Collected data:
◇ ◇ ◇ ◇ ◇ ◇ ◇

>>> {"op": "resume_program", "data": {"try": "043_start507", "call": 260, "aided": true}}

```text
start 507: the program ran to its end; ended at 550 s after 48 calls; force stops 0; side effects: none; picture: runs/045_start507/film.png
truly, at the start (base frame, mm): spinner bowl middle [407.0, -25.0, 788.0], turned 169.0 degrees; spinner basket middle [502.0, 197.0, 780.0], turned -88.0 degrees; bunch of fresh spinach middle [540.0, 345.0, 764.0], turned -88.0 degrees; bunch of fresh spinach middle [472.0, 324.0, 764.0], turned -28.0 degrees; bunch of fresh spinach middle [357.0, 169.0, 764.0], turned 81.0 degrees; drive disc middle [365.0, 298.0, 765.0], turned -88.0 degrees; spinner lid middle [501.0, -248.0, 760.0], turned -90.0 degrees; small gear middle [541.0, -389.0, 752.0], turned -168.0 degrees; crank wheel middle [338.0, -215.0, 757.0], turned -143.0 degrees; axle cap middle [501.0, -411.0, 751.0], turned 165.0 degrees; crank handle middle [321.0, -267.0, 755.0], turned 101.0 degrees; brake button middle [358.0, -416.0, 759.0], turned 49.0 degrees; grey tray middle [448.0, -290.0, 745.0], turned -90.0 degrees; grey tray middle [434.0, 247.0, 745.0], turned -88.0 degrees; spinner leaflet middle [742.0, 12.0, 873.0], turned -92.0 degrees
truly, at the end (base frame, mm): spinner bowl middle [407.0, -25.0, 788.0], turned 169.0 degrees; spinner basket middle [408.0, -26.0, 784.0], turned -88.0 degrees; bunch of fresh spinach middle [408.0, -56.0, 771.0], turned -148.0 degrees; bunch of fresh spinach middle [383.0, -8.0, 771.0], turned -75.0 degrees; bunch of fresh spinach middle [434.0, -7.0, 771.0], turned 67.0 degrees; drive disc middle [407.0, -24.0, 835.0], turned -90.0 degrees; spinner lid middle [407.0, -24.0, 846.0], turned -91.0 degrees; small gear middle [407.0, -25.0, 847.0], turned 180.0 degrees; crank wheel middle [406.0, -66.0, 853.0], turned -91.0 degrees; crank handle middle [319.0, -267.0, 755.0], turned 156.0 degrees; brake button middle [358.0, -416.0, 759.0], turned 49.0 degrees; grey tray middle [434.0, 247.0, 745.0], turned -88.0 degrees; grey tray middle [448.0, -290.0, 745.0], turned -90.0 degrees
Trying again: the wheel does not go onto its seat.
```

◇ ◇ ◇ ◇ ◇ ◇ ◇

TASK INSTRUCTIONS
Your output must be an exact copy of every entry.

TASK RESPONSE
>>> {"op": "resume_program", "data": {"try": "043_start507", "call": 260, "aided": true}}

```text
start 507: the program ran to its end; ended at 550 s after 48 calls; force stops 0; side effects: none; picture: runs/045_start507/film.png
truly, at the start (base frame, mm): spinner bowl middle [407.0, -25.0, 788.0], turned 169.0 degrees; spinner basket middle [502.0, 197.0, 780.0], turned -88.0 degrees; bunch of fresh spinach middle [540.0, 345.0, 764.0], turned -88.0 degrees; bunch of fresh spinach middle [472.0, 324.0, 764.0], turned -28.0 degrees; bunch of fresh spinach middle [357.0, 169.0, 764.0], turned 81.0 degrees; drive disc middle [365.0, 298.0, 765.0], turned -88.0 degrees; spinner lid middle [501.0, -248.0, 760.0], turned -90.0 degrees; small gear middle [541.0, -389.0, 752.0], turned -168.0 degrees; crank wheel middle [338.0, -215.0, 757.0], turned -143.0 degrees; axle cap middle [501.0, -411.0, 751.0], turned 165.0 degrees; crank handle middle [321.0, -267.0, 755.0], turned 101.0 degrees; brake button middle [358.0, -416.0, 759.0], turned 49.0 degrees; grey tray middle [448.0, -290.0, 745.0], turned -90.0 degrees; grey tray middle [434.0, 247.0, 745.0], turned -88.0 degrees; spinner leaflet middle [742.0, 12.0, 873.0], turned -92.0 degrees
truly, at the end (base frame, mm): spinner bowl middle [407.0, -25.0, 788.0], turned 169.0 degrees; spinner basket middle [408.0, -26.0, 784.0], turned -88.0 degrees; bunch of fresh spinach middle [408.0, -56.0, 771.0], turned -148.0 degrees; bunch of fresh spinach middle [383.0, -8.0, 771.0], turned -75.0 degrees; bunch of fresh spinach middle [434.0, -7.0, 771.0], turned 67.0 degrees; drive disc middle [407.0, -24.0, 835.0], turned -90.0 degrees; spinner lid middle [407.0, -24.0, 846.0], turned -91.0 degrees; small gear middle [407.0, -25.0, 847.0], turned 180.0 degrees; crank wheel middle [406.0, -66.0, 853.0], turned -91.0 degrees; crank handle middle [319.0, -267.0, 755.0], turned 156.0 degrees; brake button middle [358.0, -416.0, 759.0], turned 49.0 degrees; grey tray middle [434.0, 247.0, 745.0], turned -88.0 degrees; grey tray middle [448.0, -290.0, 745.0], turned -90.0 degrees
Trying again: the wheel does not go onto its seat.
```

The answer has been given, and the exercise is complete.